В комнате повисла тишина. Но вскоре Габби нарушила ее глубоким прерывистым вздохом. Квил собирался уходить - она не могла этого позволить. Может, она и не так хорошо знает своего мужа, как он только что подчеркнул, но этот ледяной тон казался ей противоестественным.
- Подожди!
Ее голос был почти криком.
Квил, уже взявшийся за дверную ручку, обернулся.
- Что? Говори, Габби. У меня много дел. Нужно заниматься похоронами.

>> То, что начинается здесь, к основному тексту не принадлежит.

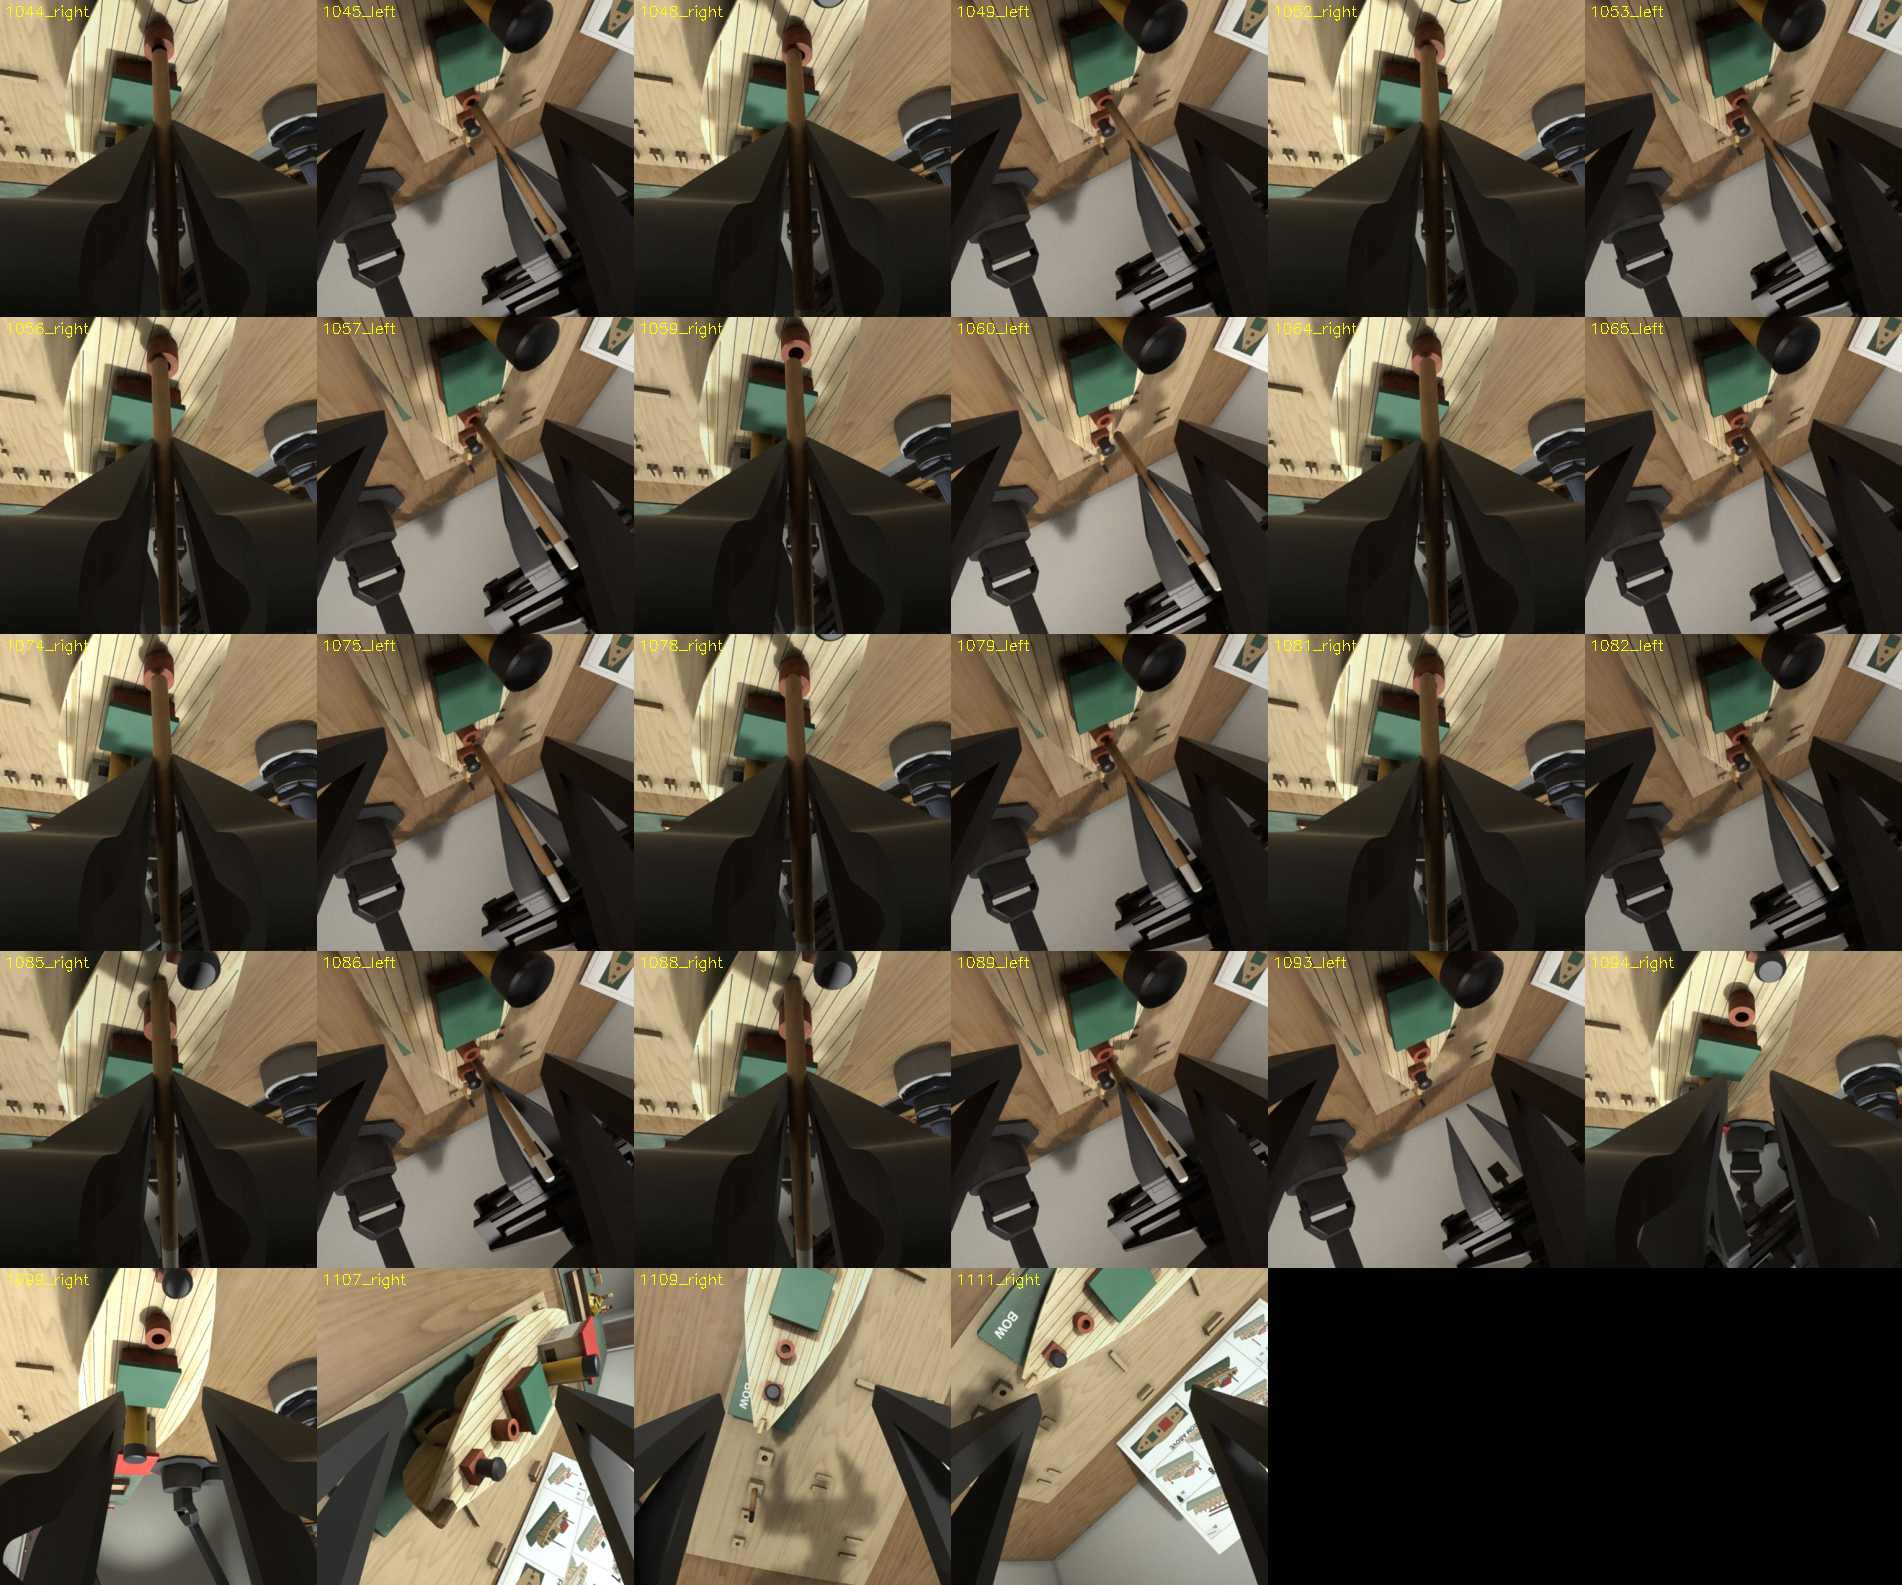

Она встала и пошла к нему, преодолевая дрожь в коленях. Остановилась на волосок от него и положила руки ему на грудь, распластывая пальцы на теплой поверхности.
- Мы еще не обо всем поговорили. - Она смотрела ему в глаза, не обращая внимания на боль под ложечкой. - Нет, - покачала она головой, когда Квил открыл рот, чтобы возразить. - Я не о том, что ты думаешь. У меня нет возражений против твоего плана. - Она изогнула губы в чуть заметной усмешке. - Я не сирена, чтобы заманивать тебя в постель, когда ум твой рассеян горем. - Она умолкла.
Квил ничего не говорил, только смотрел на нее сумрачным взглядом.
- Иногда человеку легче перенести горе, - продолжала Габби, опустив глаза и покручивая серебряную пуговицу на его сюртуке, - если он поделится с другим человеком. Ты вправе усомниться, что я испытываю ту же боль. И это естественно - мой отец еще жив. Но я пережила ужасную потерю в детстве. У меня был друг, Джохар, которого я очень любила. После того как он умер...
Да, он умер от холеры. Это Квил уже слышал, а слушать дальше он просто не мог. Она стояла слишком близко, и он утратил способность разумно мыслить. От ее нежной кожи на него наплывал запах жасмина - обещание удовольствия.
- Мы с тобой поженились, Квил, и важно, чтобы мы разговаривали друг с другом без гнева. А когда мы вступим в супружеские отношения - не имеет значения. - Сладкозвучный голос Габби был полон искренности. Черт побери, опять туда же! Сколько можно напоминать о супружестве? Квил свирепо тряхнул головой.
- Когда человек в гневе, он и выражается соответственно, - упрямо подчеркнул он.
- Лучше оставить гнев там, где он возник. - Прекрасные карие глаза Габби лучились симпатией. - Ведь на самом деле ты не сердишься на меня, Квил. И все же разговариваешь со мной так, будто я сделала что-то недостойное.
Он чувствовал себя пятилетним мальчуганом, которого няня заставляет признать свою ошибку. По логике вещей ему следовало это сделать.
- Вероятно, ты права. Я не должен был так разговаривать с тобой. Извини меня, Габби.
Когда он отступил и ее руки упали с его груди, сразу стало холодно и неуютно. Он поклонился.
- Еще раз примите мои извинения, мадам.
- Мадам? - встревожилась Габби. - Почему ты так меня называешь? - Она растерянно кусала нижнюю губу, делая ее похожей на спелую вишню.
- Ты и есть мадам. - Квил пожал плечами, тщетно пытаясь вернуть себе самообладание. - Теперь ты виконтесса Дьюленд.
- Да, - кивнула Габби. - Но тебе нет нужды так обращаться ко мне.
- Хорошо. - Он снова пожал плечами. - Теперь мы достаточно поговорили? - Он попятился к двери, отыскивая за спиной ручку.